Use ATO Online Services to Consolidate
Access ATO online through myGov, select Super, then Transfer super. Choose accounts to transfer and specify the receiving fund. The process typically completes within three business days.
Monitor Consolidated Account Regularly
Complete a Super Health Check annually through ATO online services. Track employer contributions, account balances, and insurance status regularly.
Conclusion – Consolidating Super Funds
Consolidating super funds delivers genuine savings by eliminating duplicate fees and simplifying retirement planning. Nevertheless, the hidden insurance risk cannot be ignored. Default cover cancels automatically when accounts close, leaving many Australians unprotected without realising it. Therefore, members should thoroughly review their insurance policies before initiating any transfer. The ATO online services provide a straightforward consolidation process, but checking insurance coverage first remains the most critical step for protecting financial security throughout the journey towards retirement.
What are the main disadvantages of superannuation consolidation?
The primary disadvantages include the automatic cancellation of default insurance cover when accounts close, potential exit fees or early termination penalties on certain investment options, possible loss of access to unique investment choices offered by specific funds, and potential tax implications depending on your circumstances. Additionally, if you consolidate an account that receives employer contributions, you’ll need to notify your employer of the new payment details.
How much lost superannuation exists in Australia?
As of 30 June 2019, over AUD 30.58 billion worth of lost superannuation existed in Australia. Many Australians unknowingly hold multiple super accounts as a result of changing employers or not consolidating super funds over time, contributing to this substantial amount of unclaimed retirement savings.
What happens to my insurance when I consolidate super funds?
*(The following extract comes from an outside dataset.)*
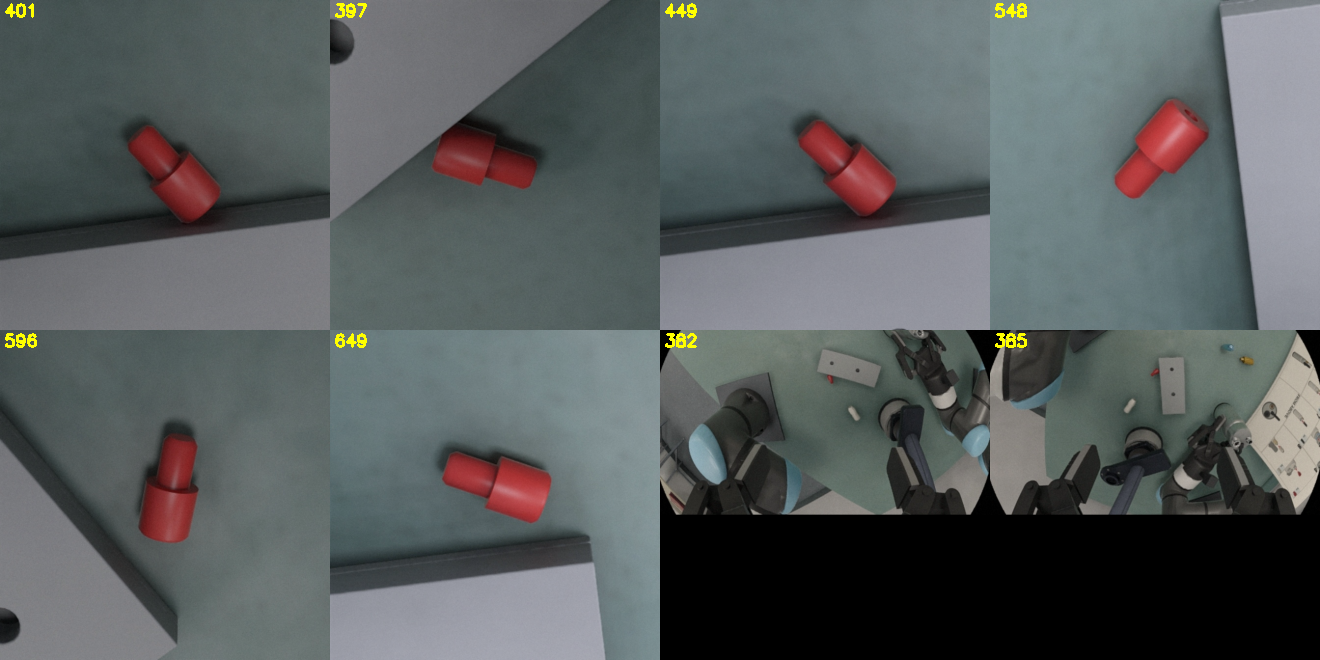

Insurance attached to superannuation accounts is cancelled when the account closes, and it does not transfer automatically to your new fund. Almost 70% of Australians who have life insurance hold it through super, and once a rollover completes and the old fund closes, the insurance cover ends and usually cannot be reinstated. This is particularly problematic for members with pre-existing medical conditions or those aged 60 or over.
How much can I save by consolidating my super accounts?
By consolidating super funds, you eliminate duplicate administrative, investment, and insurance charges that erode retirement savings. For example, Australia’s largest super fund charges AUD 1.53 per week plus 0.10% per annum of account balance. Consolidating superannuation funds means paying one set of fees instead of multiple charges, potentially saving hundreds or even thousands of dollars annually.